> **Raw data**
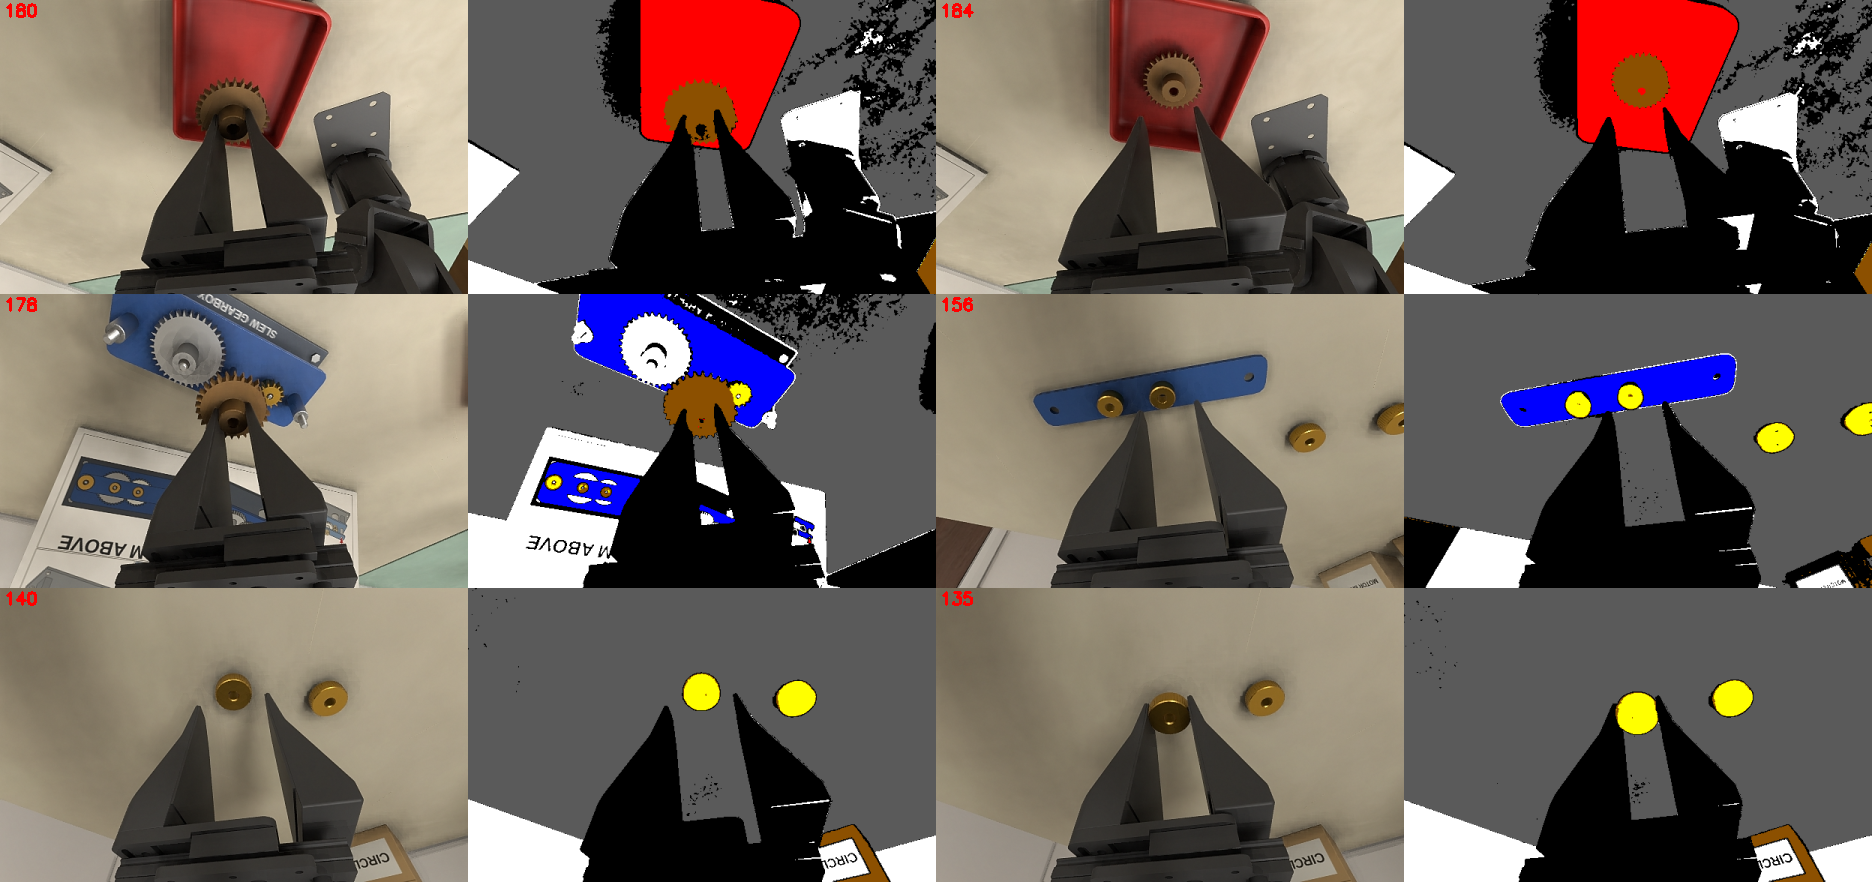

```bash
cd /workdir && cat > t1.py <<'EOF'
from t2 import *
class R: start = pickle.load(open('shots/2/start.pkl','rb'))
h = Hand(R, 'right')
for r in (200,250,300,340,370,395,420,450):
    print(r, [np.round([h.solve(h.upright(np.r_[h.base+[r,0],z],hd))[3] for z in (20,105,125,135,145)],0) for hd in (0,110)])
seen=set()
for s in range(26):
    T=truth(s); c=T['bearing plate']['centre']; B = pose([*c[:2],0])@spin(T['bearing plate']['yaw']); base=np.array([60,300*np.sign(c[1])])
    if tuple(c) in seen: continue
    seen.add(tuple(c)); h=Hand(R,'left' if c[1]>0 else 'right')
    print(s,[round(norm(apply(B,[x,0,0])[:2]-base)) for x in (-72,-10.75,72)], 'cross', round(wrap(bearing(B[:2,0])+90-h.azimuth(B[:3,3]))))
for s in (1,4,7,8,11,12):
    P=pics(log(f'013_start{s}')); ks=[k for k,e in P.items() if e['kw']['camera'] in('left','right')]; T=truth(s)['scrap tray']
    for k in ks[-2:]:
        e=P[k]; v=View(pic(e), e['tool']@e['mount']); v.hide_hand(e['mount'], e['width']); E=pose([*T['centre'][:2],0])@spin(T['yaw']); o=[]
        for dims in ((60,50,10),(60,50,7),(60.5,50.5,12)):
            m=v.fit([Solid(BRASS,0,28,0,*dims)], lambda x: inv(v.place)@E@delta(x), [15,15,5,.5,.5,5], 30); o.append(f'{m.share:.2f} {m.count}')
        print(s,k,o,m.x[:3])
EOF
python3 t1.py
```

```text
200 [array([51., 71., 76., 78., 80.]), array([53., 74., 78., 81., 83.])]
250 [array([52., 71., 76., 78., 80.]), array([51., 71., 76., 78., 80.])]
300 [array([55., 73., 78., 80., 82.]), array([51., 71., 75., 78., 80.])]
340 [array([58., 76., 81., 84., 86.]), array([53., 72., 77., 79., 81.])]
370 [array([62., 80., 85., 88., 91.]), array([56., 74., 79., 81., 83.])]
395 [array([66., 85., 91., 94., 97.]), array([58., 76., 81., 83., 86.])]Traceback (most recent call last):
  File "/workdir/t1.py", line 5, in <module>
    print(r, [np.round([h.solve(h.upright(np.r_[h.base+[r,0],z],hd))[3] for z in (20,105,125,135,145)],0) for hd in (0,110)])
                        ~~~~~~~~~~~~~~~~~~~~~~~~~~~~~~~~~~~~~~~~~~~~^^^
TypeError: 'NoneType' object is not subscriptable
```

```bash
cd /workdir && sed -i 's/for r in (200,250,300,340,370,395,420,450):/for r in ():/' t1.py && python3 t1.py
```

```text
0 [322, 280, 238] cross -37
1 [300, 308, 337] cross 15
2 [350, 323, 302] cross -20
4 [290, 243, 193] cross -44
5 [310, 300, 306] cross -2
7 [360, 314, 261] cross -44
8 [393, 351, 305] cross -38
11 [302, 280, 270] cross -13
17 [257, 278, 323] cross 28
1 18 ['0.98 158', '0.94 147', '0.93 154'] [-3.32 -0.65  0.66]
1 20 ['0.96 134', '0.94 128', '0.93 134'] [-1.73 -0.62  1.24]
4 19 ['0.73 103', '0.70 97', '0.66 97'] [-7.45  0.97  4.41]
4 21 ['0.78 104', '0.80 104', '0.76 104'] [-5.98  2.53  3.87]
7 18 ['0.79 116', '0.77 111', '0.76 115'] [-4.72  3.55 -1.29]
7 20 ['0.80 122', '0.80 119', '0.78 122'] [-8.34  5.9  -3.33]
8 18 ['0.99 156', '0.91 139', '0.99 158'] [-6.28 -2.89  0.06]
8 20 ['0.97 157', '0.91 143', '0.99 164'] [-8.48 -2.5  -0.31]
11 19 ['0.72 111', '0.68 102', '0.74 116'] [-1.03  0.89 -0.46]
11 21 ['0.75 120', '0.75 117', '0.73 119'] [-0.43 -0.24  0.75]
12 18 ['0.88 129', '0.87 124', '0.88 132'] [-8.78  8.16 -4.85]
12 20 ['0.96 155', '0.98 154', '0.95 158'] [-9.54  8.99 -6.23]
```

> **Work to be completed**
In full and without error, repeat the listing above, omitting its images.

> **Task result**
```bash
cd /workdir && cat > t1.py <<'EOF'
from t2 import *
class R: start = pickle.load(open('shots/2/start.pkl','rb'))
h = Hand(R, 'right')
for r in (200,250,300,340,370,395,420,450):
    print(r, [np.round([h.solve(h.upright(np.r_[h.base+[r,0],z],hd))[3] for z in (20,105,125,135,145)],0) for hd in (0,110)])
seen=set()
for s in range(26):
    T=truth(s); c=T['bearing plate']['centre']; B = pose([*c[:2],0])@spin(T['bearing plate']['yaw']); base=np.array([60,300*np.sign(c[1])])
    if tuple(c) in seen: continue
    seen.add(tuple(c)); h=Hand(R,'left' if c[1]>0 else 'right')
    print(s,[round(norm(apply(B,[x,0,0])[:2]-base)) for x in (-72,-10.75,72)], 'cross', round(wrap(bearing(B[:2,0])+90-h.azimuth(B[:3,3]))))
for s in (1,4,7,8,11,12):
    P=pics(log(f'013_start{s}')); ks=[k for k,e in P.items() if e['kw']['camera'] in('left','right')]; T=truth(s)['scrap tray']
    for k in ks[-2:]:
        e=P[k]; v=View(pic(e), e['tool']@e['mount']); v.hide_hand(e['mount'], e['width']); E=pose([*T['centre'][:2],0])@spin(T['yaw']); o=[]
        for dims in ((60,50,10),(60,50,7),(60.5,50.5,12)):
            m=v.fit([Solid(BRASS,0,28,0,*dims)], lambda x: inv(v.place)@E@delta(x), [15,15,5,.5,.5,5], 30); o.append(f'{m.share:.2f} {m.count}')
        print(s,k,o,m.x[:3])
EOF
python3 t1.py
```

```text
200 [array([51., 71., 76., 78., 80.]), array([53., 74., 78., 81., 83.])]
250 [array([52., 71., 76., 78., 80.]), array([51., 71., 76., 78., 80.])]
300 [array([55., 73., 78., 80., 82.]), array([51., 71., 75., 78., 80.])]
340 [array([58., 76., 81., 84., 86.]), array([53., 72., 77., 79., 81.])]
370 [array([62., 80., 85., 88., 91.]), array([56., 74., 79., 81., 83.])]
395 [array([66., 85., 91., 94., 97.]), array([58., 76., 81., 83., 86.])]Traceback (most recent call last):
  File "/workdir/t1.py", line 5, in <module>
    print(r, [np.round([h.solve(h.upright(np.r_[h.base+[r,0],z],hd))[3] for z in (20,105,125,135,145)],0) for hd in (0,110)])
                        ~~~~~~~~~~~~~~~~~~~~~~~~~~~~~~~~~~~~~~~~~~~~^^^
TypeError: 'NoneType' object is not subscriptable
```

```bash
cd /workdir && sed -i 's/for r in (200,250,300,340,370,395,420,450):/for r in ():/' t1.py && python3 t1.py
```

```text
0 [322, 280, 238] cross -37
1 [300, 308, 337] cross 15
2 [350, 323, 302] cross -20
4 [290, 243, 193] cross -44
5 [310, 300, 306] cross -2
7 [360, 314, 261] cross -44
8 [393, 351, 305] cross -38
11 [302, 280, 270] cross -13
17 [257, 278, 323] cross 28
1 18 ['0.98 158', '0.94 147', '0.93 154'] [-3.32 -0.65  0.66]
1 20 ['0.96 134', '0.94 128', '0.93 134'] [-1.73 -0.62  1.24]
4 19 ['0.73 103', '0.70 97', '0.66 97'] [-7.45  0.97  4.41]
4 21 ['0.78 104', '0.80 104', '0.76 104'] [-5.98  2.53  3.87]
7 18 ['0.79 116', '0.77 111', '0.76 115'] [-4.72  3.55 -1.29]
7 20 ['0.80 122', '0.80 119', '0.78 122'] [-8.34  5.9  -3.33]
8 18 ['0.99 156', '0.91 139', '0.99 158'] [-6.28 -2.89  0.06]
8 20 ['0.97 157', '0.91 143', '0.99 164'] [-8.48 -2.5  -0.31]
11 19 ['0.72 111', '0.68 102', '0.74 116'] [-1.03  0.89 -0.46]
11 21 ['0.75 120', '0.75 117', '0.73 119'] [-0.43 -0.24  0.75]
12 18 ['0.88 129', '0.87 124', '0.88 132'] [-8.78  8.16 -4.85]
12 20 ['0.96 155', '0.98 154', '0.95 158'] [-9.54  8.99 -6.23]
```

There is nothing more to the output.